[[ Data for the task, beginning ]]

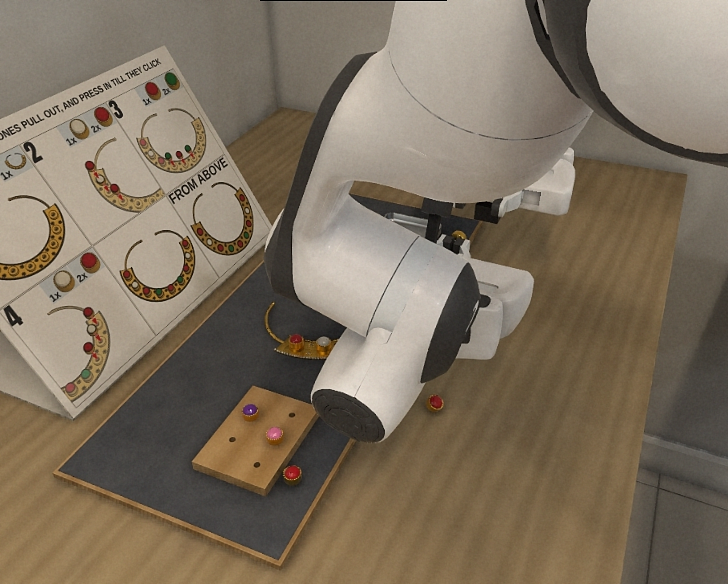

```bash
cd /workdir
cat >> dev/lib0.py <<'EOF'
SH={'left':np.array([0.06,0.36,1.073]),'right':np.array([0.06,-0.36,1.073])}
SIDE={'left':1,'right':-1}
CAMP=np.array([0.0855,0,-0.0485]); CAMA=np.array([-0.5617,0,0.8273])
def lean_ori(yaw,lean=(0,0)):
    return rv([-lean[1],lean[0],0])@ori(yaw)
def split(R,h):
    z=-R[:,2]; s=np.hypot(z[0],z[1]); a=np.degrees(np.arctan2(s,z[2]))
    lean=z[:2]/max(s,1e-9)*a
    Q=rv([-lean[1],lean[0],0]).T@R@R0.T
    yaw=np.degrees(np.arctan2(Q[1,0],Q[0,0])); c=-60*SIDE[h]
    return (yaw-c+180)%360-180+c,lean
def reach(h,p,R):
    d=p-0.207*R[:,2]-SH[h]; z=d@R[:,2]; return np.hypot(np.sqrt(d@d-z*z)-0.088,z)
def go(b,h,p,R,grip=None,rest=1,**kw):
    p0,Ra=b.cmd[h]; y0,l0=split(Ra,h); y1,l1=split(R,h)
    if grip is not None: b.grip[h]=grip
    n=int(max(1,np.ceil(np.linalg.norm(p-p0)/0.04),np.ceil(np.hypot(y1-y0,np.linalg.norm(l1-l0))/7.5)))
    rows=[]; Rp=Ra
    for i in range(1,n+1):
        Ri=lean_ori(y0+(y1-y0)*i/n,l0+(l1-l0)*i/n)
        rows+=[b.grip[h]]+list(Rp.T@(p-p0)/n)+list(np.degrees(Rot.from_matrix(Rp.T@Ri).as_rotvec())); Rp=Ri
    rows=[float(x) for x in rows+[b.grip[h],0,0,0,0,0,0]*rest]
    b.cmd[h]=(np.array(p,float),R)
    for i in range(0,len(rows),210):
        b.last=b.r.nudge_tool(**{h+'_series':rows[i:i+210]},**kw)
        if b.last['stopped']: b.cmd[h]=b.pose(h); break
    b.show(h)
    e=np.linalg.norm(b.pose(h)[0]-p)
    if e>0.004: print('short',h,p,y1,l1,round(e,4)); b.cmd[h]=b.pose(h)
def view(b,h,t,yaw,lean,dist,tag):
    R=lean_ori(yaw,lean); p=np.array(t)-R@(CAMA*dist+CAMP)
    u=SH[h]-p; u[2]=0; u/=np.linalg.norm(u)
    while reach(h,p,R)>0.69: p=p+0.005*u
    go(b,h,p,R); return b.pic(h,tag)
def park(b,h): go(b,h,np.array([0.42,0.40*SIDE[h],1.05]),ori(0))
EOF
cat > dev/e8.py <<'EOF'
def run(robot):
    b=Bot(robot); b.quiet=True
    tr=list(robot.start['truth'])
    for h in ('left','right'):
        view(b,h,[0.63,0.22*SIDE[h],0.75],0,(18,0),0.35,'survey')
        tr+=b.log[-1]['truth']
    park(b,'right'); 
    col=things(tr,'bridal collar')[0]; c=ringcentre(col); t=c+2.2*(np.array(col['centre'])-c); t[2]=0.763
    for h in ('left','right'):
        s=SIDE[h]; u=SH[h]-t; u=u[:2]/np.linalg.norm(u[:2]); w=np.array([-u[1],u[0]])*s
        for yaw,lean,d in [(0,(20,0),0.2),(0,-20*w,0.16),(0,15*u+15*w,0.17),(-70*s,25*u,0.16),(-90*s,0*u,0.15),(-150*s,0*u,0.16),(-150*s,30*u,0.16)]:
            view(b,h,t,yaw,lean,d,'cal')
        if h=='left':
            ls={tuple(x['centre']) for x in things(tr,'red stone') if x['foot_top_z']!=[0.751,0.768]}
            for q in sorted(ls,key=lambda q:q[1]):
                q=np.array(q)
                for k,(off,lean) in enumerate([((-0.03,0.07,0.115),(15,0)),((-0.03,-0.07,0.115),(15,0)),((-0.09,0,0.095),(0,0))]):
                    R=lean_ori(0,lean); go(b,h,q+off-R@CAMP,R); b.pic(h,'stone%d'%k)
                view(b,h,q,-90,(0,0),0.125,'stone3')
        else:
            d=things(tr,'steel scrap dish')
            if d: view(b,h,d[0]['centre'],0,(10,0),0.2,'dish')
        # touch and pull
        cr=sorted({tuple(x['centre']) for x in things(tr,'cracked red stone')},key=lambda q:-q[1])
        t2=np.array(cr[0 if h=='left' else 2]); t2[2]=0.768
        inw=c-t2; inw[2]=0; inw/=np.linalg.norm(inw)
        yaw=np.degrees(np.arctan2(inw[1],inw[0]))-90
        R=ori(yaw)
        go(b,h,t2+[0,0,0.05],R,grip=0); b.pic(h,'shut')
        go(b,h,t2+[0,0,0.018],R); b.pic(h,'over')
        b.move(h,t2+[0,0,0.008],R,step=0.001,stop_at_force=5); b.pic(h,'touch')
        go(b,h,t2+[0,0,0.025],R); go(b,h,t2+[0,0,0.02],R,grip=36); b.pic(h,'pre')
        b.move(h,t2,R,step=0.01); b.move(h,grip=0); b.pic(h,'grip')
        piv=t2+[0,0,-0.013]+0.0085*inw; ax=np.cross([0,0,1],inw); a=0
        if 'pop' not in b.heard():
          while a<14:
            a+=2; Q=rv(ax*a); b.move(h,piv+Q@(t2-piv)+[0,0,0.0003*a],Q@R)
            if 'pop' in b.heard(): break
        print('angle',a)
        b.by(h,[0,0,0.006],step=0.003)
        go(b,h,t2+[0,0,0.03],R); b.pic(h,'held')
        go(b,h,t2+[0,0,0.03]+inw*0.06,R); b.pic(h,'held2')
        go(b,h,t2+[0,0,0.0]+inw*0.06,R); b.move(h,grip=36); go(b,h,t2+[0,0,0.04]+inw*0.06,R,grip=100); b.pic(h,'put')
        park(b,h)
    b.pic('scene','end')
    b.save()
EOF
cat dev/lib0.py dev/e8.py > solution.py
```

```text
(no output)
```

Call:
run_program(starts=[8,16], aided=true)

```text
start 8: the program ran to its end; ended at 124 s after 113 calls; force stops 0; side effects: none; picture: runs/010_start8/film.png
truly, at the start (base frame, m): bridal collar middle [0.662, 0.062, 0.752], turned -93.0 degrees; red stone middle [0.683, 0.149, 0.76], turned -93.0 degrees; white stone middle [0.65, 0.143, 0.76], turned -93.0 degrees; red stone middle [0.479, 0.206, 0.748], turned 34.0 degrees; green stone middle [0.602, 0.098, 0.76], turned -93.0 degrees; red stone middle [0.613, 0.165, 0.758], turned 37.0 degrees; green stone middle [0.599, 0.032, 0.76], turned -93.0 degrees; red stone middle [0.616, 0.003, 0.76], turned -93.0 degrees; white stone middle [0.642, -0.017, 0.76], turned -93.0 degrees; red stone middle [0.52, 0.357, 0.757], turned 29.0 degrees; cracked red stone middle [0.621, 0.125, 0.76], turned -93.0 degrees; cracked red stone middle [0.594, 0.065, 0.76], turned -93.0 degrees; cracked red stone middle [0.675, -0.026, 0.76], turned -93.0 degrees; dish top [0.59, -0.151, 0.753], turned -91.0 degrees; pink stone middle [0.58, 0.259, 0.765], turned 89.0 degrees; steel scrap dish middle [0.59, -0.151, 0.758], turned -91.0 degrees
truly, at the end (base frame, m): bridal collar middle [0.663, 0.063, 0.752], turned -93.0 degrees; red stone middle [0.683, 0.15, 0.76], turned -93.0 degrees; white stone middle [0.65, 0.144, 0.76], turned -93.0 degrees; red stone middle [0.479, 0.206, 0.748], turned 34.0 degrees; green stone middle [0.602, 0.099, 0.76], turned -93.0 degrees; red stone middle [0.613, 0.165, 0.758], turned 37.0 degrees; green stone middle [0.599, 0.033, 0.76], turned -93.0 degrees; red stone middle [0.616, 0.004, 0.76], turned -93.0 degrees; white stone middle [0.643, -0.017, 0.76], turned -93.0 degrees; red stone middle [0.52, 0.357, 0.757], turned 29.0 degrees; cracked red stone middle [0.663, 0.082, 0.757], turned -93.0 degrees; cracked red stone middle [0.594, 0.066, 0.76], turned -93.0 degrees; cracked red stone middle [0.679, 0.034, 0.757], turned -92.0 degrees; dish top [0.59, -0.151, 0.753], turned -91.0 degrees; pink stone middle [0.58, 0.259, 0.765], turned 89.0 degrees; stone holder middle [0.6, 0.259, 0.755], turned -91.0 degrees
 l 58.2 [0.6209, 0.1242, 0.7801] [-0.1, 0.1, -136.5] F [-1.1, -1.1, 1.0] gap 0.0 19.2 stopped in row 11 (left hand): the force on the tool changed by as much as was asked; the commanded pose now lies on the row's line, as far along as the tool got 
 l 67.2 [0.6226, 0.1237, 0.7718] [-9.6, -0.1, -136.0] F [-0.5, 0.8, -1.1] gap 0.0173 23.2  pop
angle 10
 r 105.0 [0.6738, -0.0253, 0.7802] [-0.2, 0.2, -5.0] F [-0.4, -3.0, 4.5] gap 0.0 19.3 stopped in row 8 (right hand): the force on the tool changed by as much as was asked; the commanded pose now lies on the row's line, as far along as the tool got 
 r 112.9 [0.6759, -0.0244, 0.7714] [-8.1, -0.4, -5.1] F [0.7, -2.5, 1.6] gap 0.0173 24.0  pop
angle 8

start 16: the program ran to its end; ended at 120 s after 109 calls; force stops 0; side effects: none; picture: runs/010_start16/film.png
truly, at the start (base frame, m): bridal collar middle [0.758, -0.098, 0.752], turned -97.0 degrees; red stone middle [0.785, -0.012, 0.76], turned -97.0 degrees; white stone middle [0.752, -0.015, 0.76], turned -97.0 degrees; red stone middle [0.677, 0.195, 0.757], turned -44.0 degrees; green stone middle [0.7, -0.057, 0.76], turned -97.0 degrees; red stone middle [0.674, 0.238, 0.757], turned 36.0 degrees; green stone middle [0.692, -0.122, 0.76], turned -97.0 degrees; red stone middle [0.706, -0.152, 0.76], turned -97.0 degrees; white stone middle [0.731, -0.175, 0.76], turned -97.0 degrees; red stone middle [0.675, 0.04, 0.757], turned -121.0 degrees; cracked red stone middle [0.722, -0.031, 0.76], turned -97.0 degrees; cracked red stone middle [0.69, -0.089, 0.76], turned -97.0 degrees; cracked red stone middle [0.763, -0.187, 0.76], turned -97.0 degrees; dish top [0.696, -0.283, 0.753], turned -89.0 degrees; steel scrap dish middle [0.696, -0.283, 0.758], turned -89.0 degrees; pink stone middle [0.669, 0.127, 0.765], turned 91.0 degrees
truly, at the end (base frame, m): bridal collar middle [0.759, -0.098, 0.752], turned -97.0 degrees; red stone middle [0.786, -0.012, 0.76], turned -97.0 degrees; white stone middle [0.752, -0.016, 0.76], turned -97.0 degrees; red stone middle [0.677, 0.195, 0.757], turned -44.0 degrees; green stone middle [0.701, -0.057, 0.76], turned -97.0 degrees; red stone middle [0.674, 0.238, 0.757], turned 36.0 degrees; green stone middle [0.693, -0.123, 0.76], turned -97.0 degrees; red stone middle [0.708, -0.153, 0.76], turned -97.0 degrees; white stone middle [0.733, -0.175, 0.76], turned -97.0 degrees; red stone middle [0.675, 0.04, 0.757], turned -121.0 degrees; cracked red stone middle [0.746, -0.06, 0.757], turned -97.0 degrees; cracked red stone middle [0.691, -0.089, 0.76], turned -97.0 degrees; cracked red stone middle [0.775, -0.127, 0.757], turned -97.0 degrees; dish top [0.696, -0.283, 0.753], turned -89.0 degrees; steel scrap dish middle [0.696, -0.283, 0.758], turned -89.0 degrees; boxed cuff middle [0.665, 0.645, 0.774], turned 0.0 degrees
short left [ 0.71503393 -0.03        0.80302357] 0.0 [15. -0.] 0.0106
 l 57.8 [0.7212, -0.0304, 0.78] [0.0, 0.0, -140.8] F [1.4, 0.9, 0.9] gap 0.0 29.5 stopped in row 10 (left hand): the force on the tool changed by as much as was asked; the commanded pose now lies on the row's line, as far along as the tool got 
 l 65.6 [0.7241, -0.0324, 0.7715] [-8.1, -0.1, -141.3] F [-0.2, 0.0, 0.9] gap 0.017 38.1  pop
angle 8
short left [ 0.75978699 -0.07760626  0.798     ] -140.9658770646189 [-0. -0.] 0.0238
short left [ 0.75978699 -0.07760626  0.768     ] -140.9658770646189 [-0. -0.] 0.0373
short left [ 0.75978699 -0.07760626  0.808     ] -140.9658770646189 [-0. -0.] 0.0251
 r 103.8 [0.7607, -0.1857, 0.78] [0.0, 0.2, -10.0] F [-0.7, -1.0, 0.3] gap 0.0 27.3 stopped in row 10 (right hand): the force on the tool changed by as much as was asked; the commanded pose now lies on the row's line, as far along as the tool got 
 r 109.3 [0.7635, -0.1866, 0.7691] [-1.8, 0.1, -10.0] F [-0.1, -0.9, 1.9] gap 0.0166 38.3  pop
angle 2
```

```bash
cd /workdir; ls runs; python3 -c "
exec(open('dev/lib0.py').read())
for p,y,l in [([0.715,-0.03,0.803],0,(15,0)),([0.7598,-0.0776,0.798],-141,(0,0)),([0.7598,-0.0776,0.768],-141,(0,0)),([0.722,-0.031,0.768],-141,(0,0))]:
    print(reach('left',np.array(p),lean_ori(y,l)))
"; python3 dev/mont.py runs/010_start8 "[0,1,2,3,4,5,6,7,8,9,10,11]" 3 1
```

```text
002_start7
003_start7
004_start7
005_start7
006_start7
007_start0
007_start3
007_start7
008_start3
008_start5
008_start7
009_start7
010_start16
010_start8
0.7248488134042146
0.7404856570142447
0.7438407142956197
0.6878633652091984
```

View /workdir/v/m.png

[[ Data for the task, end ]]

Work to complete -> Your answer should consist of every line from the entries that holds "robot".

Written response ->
def run(robot):
    b=Bot(robot); b.quiet=True
    tr=list(robot.start['truth'])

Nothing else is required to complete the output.